Barbara Walters grew up in the glamorous-adjacent world of Lou Walters, the man she described in her memoir as “my brilliant and mercurial impresario of a father.” Lou Walters was an agent going back to the days of vaudeville, the son of Eastern European Jewish immigrants who came to the United States at age 15. His clients included the radio star Fred Allen and “The Wizard of Oz” tin man, Jack Haley. So, his daughter was always comfortable around celebrities.
Lou Walters made and lost several fortunes as the economics of the country in general and show business in particular shifted. Jackie, Barbara’s only sister, was cognitively impaired. This instability and knowing that she would always be responsible for her sister bolstered her resolve to succeed in an era when it was unusual and widely frowned upon for women to want to have the kind of careers usually reserved for men. She described herself as “a sad and serious little girl.”
She initially planned to call her memoir, Sister, because of the impact Jackie had on her life, and because in the memoir she was for the first time open about her conflicted feelings of love, shame, and responsibility. But she ultimately called it Audition, seemingly an odd choice for someone with an astonishing record of achievement. It is an indication of what impelled her. She never felt that she had arrived, that she was done. “Much of the need I had to prove myself, to achieve, to provide, to protect, can be traced to my feelings about Jackie….As I look back,” she wrote, “it feels to me that my life has been one long audition—an attempt to make a difference and be accepted.” Tellingly, she named her only daughter Jacqueline, after her sister.
Barbara referred to her predecessors as “Today Girls” as “tea-pourers,” whose “major requirement on the Today show was to look wide awake and pretty at 7:00 am … In that ‘don’t worry your pretty little head’ era the popular culture on television mirrored the sweet and subservient image of the good wife; it did not include women who were doing anything with their brains.” She was the one who changed that, in part, she acknowledged, because she came along at the right time.

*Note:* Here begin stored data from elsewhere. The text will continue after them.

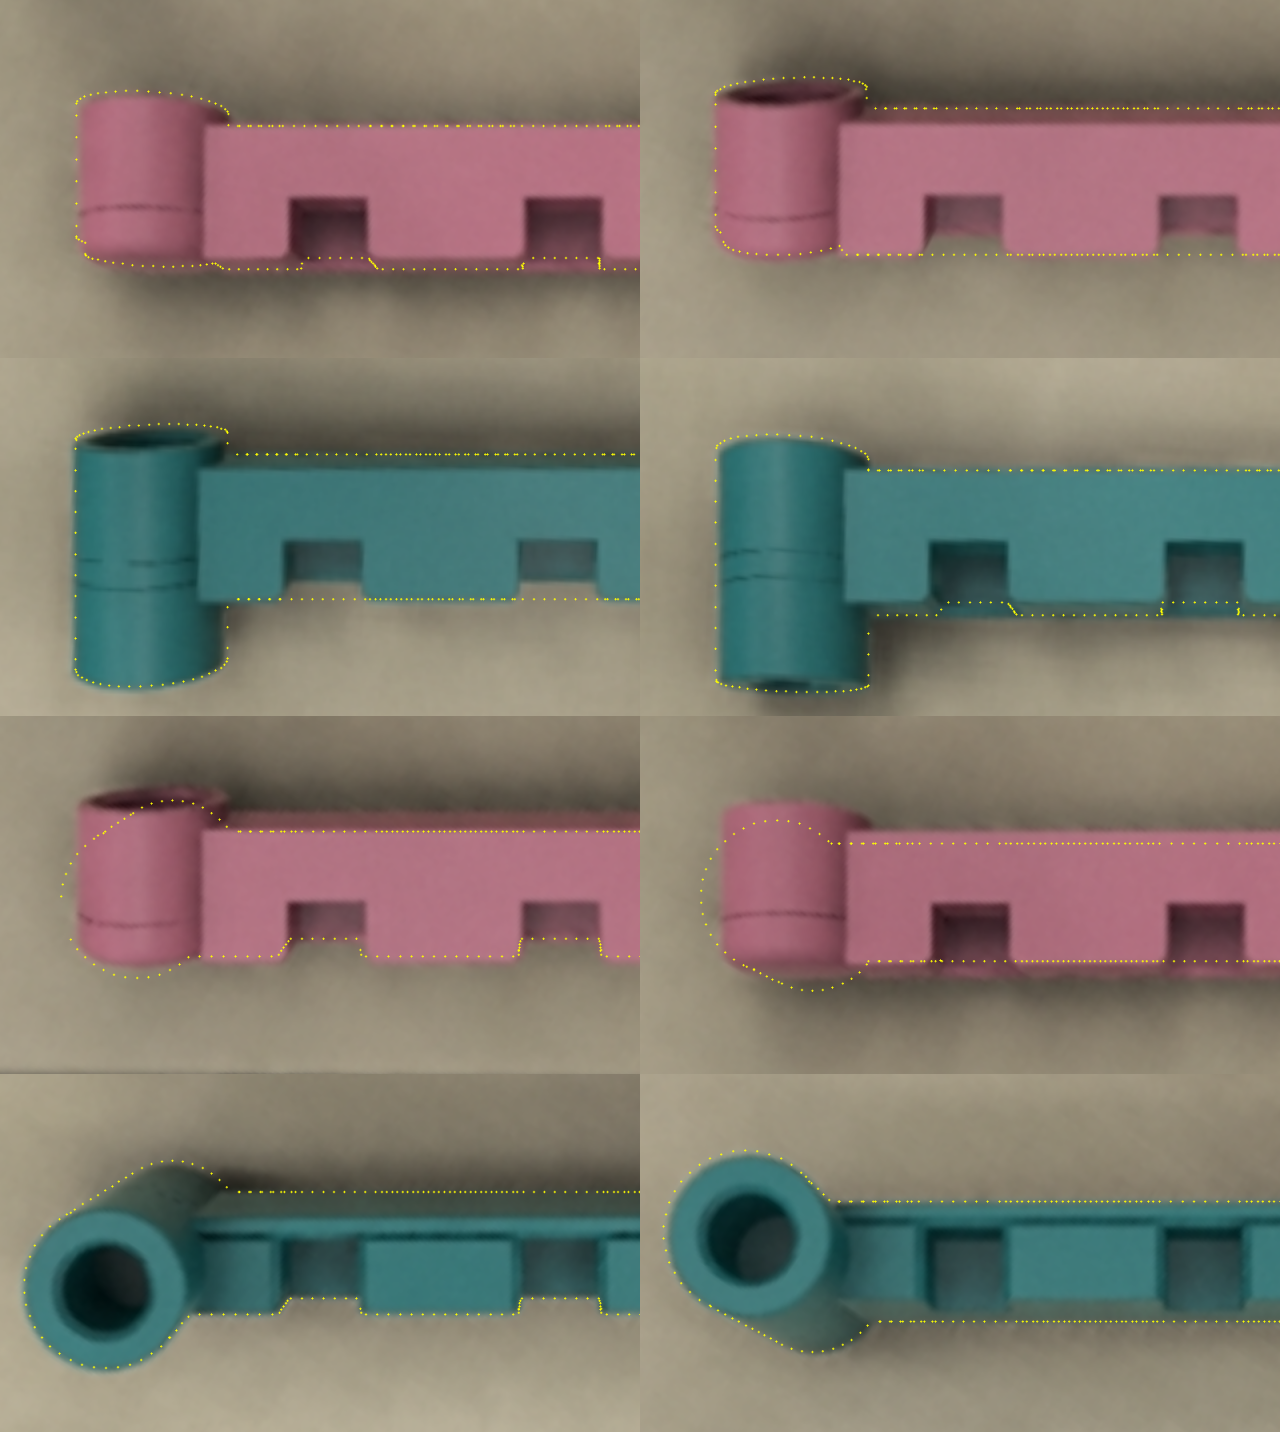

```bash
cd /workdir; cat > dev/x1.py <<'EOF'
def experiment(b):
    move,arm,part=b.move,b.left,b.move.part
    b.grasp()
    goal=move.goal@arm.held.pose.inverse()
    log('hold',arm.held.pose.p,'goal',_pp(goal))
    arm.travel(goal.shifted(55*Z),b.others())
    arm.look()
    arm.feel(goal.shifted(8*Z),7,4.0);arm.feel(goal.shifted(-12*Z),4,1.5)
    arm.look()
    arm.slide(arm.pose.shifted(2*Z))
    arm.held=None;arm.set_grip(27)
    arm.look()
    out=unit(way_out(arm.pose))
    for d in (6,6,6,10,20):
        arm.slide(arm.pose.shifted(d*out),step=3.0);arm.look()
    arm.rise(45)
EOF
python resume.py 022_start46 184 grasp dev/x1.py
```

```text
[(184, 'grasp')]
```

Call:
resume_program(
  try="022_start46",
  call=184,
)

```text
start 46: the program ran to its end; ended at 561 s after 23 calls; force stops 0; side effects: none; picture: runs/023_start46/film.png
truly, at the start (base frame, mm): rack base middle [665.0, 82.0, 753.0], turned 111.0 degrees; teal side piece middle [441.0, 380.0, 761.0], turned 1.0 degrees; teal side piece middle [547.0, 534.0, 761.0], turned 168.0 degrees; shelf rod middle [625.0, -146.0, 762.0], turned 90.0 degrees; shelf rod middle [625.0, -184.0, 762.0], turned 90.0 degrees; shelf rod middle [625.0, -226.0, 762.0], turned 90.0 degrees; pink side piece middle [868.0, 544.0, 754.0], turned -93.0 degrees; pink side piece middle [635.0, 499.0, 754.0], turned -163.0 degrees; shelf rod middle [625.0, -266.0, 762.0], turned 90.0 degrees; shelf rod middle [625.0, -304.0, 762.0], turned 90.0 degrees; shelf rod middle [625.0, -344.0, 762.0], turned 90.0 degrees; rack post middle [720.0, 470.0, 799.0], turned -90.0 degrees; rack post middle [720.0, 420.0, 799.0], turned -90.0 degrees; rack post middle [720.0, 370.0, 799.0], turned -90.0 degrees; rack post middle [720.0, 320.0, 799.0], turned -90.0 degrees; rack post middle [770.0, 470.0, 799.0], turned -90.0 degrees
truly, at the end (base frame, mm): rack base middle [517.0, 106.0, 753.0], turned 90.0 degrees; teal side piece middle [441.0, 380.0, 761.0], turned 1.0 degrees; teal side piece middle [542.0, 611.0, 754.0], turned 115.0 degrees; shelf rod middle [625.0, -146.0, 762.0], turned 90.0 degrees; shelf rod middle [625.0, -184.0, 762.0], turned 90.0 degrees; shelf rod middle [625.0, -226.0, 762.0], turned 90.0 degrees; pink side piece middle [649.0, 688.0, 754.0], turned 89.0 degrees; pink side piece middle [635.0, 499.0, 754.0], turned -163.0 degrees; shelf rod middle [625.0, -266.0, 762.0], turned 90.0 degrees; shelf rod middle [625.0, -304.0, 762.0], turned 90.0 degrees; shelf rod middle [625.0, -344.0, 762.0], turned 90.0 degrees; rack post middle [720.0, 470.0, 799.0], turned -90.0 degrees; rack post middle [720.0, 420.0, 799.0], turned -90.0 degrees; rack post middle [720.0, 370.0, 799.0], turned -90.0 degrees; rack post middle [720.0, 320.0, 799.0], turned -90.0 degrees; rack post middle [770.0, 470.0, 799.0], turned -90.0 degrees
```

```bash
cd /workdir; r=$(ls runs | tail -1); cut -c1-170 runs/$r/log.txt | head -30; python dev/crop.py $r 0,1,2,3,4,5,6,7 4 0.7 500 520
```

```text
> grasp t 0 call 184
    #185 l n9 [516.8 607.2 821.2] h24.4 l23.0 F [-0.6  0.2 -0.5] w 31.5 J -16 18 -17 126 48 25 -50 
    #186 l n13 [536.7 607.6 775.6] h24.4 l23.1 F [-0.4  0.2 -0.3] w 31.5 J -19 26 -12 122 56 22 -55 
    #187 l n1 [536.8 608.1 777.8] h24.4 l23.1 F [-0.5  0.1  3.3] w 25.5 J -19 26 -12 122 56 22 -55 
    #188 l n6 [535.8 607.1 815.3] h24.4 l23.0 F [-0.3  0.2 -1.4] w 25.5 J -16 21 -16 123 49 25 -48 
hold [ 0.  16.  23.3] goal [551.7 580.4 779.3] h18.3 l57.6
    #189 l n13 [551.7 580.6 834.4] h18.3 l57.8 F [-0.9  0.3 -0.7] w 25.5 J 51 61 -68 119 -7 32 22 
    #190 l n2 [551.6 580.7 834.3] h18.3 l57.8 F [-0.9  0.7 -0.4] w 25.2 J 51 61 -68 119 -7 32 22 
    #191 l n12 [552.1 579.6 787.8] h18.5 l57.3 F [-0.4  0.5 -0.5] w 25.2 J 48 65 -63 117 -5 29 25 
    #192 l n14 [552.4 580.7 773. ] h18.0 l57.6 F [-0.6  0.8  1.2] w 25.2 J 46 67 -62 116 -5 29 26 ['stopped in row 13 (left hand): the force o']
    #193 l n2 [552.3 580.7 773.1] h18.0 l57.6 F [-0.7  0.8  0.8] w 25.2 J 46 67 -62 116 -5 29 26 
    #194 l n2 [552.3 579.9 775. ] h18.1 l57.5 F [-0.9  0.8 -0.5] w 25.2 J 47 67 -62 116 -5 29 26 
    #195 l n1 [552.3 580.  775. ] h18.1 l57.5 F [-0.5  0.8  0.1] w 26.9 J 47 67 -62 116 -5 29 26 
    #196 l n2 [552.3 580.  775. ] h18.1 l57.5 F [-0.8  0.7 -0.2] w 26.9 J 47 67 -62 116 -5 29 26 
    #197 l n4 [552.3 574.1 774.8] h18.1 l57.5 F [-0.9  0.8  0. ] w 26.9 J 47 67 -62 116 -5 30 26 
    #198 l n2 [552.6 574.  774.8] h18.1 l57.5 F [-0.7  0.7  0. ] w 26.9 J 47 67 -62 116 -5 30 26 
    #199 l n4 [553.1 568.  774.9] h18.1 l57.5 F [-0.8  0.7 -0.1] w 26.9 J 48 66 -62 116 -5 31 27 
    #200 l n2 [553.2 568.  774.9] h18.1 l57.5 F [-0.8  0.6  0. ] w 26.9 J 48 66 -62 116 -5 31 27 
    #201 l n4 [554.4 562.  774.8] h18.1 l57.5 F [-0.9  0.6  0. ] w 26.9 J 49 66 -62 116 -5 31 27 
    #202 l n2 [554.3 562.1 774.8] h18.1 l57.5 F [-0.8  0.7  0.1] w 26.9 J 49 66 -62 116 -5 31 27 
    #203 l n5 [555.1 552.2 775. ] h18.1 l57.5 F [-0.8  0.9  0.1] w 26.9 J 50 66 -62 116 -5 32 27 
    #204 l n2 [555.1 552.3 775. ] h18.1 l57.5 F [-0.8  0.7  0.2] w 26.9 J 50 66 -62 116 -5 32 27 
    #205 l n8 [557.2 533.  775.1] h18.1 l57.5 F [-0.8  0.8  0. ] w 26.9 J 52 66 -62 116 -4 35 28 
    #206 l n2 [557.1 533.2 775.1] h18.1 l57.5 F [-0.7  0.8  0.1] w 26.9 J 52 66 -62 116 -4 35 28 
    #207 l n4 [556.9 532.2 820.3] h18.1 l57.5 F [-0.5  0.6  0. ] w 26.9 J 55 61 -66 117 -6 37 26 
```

But she helped to make it the right time. When her co-host, Frank McGee, refused to allow her to ask questions of interview subjects, finally agreeing that after he asked four, she could ask one, she came up with a way around it. His rule applied only to interviews in the studio. If she found her own interview subjects and filmed them outside the studio, she could do it any way she wanted. Those interviews took audiences into the subjects’ homes and workplaces. After McGee’s death, she finally became the official co-host, leading to women co-hosts on every morning show. She considered that one of her most significant legacies.